Is input to the variable attenuator 1 to control the attenuation amount. After that, the detection output d is generated, the detection output d and the reference voltage f are input to the comparator 11, and when the detection output d becomes higher than the reference voltage f, the switching signal g is output from this and the switching circuit is output. 15 is switched. As a result, the detected output d is amplified by the DC amplifier 10, is input to the variable attenuator 1 as the control voltage c via the switch circuit 15, and the attenuation amount is controlled thereby. Control voltage c
Is switched from the predetermined voltage e to the detection output d, the output waveform becomes a smooth waveform as shown in FIG. 2c by the CR time constant circuit including the resistor 14 and the capacitor 18, and the convergence time of the waveform is shortened. .

In the above-mentioned embodiment, the power amplifier and the peripheral circuits are damaged due to the excessive output generated at the time of the transmission rise.
Since the destruction can be prevented and the output generated at the start-up is low, it does not deviate from laws and regulations and the quality of the demodulated signal on the receiving side is high because the waveform convergence time due to the time constant of the transmission automatic level control circuit is shortened. Become.

[0008]

As described above, according to the present invention, an excessive output does not occur when the output rises, failure and destruction of the amplifier and peripheral circuits can be prevented, and the output is regulated by the Radio Law. Eliminate the risk of violation.

[Brief description of drawings]

FIG. 1 is a block diagram showing a configuration of an example of an embodiment of a circuit of the present invention.

FIG. 2 is a waveform diagram of a transmission input, a control voltage, and a transmission output in the present invention.

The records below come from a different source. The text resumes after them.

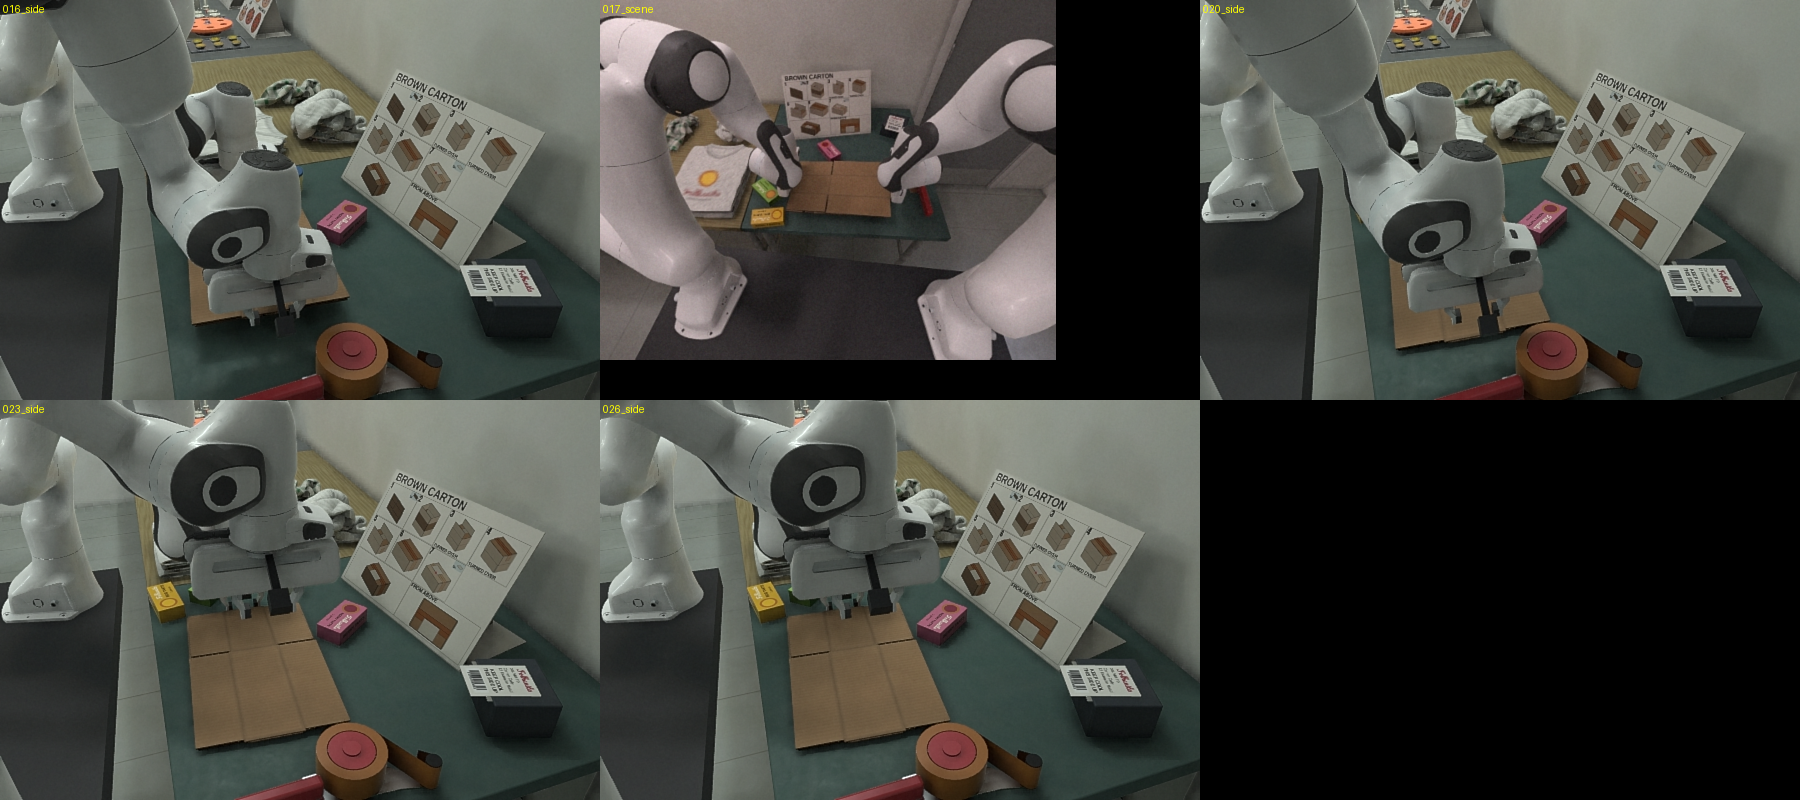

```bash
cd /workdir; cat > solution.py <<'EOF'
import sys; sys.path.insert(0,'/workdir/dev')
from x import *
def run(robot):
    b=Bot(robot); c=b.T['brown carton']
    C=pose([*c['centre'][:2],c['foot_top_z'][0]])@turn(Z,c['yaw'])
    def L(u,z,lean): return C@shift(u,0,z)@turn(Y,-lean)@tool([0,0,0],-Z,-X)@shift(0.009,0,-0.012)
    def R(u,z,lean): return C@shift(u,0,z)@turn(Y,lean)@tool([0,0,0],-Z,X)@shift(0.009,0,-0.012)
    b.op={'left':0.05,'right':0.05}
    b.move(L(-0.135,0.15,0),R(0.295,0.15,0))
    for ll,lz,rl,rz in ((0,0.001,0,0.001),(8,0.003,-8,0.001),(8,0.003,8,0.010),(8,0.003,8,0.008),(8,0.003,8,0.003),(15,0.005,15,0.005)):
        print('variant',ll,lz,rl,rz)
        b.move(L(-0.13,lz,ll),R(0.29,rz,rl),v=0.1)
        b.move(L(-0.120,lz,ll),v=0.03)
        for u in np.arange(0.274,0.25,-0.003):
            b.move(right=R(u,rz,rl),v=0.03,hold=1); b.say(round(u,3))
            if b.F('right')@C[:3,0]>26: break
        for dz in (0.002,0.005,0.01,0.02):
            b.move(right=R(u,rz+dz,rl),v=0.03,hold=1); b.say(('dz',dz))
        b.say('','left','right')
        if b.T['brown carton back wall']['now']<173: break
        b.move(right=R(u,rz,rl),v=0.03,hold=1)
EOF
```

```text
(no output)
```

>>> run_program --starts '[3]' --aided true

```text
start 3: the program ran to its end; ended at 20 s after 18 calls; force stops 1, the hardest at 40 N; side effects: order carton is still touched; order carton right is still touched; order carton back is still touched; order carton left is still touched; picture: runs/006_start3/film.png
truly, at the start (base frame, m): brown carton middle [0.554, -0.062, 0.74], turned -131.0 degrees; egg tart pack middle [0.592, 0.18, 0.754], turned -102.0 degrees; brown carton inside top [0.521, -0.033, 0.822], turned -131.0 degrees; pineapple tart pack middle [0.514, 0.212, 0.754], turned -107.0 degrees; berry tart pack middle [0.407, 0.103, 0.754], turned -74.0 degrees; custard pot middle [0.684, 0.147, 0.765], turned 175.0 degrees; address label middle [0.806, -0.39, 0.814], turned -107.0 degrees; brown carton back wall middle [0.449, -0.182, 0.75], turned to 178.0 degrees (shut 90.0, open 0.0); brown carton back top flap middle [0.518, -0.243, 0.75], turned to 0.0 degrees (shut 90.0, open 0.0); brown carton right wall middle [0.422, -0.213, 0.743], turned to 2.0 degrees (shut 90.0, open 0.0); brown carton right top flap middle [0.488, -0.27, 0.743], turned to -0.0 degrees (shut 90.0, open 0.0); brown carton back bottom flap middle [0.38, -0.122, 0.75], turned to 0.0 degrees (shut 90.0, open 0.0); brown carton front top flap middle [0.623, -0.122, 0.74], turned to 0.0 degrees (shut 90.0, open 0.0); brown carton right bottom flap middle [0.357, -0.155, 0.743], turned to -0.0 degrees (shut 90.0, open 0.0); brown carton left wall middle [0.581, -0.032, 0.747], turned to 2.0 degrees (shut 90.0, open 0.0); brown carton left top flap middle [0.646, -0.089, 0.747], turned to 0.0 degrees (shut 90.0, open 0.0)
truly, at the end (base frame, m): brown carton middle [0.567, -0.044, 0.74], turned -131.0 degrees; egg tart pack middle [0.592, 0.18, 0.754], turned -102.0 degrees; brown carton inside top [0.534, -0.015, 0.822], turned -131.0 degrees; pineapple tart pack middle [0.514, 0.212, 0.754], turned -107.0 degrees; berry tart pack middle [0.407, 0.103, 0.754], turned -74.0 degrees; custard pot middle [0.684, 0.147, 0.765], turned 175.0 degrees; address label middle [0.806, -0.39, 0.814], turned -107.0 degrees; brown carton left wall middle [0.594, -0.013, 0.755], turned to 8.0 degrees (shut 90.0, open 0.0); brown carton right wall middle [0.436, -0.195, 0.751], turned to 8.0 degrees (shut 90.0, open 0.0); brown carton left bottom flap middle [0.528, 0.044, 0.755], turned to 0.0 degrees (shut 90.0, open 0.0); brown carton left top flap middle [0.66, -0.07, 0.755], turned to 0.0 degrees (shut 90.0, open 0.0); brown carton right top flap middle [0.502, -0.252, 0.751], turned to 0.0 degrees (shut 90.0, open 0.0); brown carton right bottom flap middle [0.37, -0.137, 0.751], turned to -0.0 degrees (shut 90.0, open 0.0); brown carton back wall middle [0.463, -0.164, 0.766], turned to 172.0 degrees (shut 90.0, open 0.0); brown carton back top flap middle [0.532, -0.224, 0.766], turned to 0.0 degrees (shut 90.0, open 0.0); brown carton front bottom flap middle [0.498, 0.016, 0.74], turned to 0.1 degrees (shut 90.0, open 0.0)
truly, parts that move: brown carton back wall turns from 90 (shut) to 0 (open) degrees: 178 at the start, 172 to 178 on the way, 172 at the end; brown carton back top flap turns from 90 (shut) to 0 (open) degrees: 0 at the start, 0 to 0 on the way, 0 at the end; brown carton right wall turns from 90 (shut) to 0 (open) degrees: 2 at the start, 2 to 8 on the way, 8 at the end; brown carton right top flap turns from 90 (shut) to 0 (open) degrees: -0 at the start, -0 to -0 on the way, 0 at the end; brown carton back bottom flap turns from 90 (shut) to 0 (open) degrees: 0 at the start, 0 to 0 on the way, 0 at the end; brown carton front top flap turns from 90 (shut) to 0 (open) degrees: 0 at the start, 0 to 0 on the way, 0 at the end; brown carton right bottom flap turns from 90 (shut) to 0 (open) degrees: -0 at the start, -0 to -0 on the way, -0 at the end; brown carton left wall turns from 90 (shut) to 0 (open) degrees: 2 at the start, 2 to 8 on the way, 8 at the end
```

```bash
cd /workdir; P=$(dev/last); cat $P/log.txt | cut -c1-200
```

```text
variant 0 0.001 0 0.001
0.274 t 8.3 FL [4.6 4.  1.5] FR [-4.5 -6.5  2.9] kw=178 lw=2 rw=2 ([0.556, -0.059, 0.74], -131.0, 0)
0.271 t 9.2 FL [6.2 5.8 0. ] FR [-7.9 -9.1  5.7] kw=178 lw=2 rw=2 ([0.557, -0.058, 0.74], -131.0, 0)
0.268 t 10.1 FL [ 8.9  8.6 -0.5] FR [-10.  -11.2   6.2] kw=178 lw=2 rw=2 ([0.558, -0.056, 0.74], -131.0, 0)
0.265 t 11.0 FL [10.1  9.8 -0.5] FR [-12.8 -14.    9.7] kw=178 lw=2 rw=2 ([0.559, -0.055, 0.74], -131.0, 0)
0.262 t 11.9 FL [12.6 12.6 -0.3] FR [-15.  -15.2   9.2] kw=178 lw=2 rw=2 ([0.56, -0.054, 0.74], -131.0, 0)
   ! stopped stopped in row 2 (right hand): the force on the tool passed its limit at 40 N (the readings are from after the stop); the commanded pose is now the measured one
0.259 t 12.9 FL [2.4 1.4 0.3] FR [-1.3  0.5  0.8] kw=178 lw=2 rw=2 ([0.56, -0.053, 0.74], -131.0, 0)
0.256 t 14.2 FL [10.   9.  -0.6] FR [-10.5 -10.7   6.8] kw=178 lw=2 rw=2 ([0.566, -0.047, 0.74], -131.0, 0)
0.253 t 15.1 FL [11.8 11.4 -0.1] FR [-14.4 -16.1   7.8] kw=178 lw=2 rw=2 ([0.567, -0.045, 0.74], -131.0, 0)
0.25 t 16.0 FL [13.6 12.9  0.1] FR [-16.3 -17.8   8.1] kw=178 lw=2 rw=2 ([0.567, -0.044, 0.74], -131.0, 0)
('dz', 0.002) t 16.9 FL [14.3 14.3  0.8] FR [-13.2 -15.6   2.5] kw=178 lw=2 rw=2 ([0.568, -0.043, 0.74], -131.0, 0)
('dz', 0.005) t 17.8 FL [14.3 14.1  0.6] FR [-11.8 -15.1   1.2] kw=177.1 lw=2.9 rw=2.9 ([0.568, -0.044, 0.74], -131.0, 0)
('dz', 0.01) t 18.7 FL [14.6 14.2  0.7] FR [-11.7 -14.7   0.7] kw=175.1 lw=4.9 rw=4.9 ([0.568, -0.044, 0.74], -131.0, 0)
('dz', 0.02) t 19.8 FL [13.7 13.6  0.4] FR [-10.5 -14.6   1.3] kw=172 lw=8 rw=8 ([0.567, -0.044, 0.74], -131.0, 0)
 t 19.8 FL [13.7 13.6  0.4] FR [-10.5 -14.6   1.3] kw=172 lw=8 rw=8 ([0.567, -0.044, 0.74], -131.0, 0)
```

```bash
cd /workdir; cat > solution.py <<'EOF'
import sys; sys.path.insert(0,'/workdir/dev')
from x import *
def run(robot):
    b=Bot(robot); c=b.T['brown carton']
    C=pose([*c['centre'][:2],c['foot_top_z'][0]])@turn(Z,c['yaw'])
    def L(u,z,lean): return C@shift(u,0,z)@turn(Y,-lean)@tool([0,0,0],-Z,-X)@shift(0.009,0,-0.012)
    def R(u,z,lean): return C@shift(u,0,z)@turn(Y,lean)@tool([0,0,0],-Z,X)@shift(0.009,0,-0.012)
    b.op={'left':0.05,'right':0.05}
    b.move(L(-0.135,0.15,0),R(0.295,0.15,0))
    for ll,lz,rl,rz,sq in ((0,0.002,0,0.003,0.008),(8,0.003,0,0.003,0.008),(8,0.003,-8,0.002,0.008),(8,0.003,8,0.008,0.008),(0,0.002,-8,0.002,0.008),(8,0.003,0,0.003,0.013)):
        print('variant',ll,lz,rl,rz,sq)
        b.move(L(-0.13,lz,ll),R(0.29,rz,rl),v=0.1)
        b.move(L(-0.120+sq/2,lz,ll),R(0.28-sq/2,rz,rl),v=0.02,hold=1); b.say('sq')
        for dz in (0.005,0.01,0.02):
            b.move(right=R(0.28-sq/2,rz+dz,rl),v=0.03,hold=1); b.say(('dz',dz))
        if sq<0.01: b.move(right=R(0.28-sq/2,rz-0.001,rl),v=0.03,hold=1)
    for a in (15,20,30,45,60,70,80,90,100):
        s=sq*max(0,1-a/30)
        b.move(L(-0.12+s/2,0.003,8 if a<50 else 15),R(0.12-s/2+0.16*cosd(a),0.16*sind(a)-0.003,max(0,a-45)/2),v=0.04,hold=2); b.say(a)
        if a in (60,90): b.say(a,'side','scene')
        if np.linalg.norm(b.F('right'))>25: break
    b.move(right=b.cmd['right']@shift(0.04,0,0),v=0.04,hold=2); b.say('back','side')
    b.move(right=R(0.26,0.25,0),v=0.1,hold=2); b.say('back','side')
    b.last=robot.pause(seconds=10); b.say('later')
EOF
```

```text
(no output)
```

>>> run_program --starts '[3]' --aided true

FIG. 3 is a block diagram showing a configuration of an example of a conventional circuit.

FIG. 4 is a diagram showing a relationship between an attenuation amount of a variable attenuator and a control voltage.

FIG. 5 is a waveform diagram of a conventional transmission input, control voltage, and transmission output.

[Explanation of symbols]

 1 variable attenuator 2 amplifier 3 amplifier 4 LPF 7 detector 10 DC amplifier 11 comparator 12 resistance 13 resistance 14 resistance 15 switch circuit 16 resistance 17 resistance 18 capacitor a transmission input b transmission output c control voltage d detection output e predetermined voltage f Reference voltage g switching signal

Claims (3)

[Claims] 1. A predetermined voltage is applied to an automatic level control circuit when there is no output, the output is detected when the output is generated, and the predetermined voltage compensates until the automatic level control voltage is generated. Output automatic level control circuit. 2. A predetermined voltage generating circuit that uses a predetermined voltage as a control voltage when there is no output, a detector that detects the output when the output is generated, and the detected output and the reference voltage are compared, and the detected output is the reference voltage. An output automatic level control circuit comprising a comparator which outputs a switching signal when the voltage becomes larger, and a switch circuit which switches the predetermined voltage and the detection output by a switching signal. 3. The automatic output level control circuit according to claim 2, further comprising a time constant circuit which makes the output waveform when the control voltage is switched from the predetermined voltage to the detection output to make the output waveform gentle.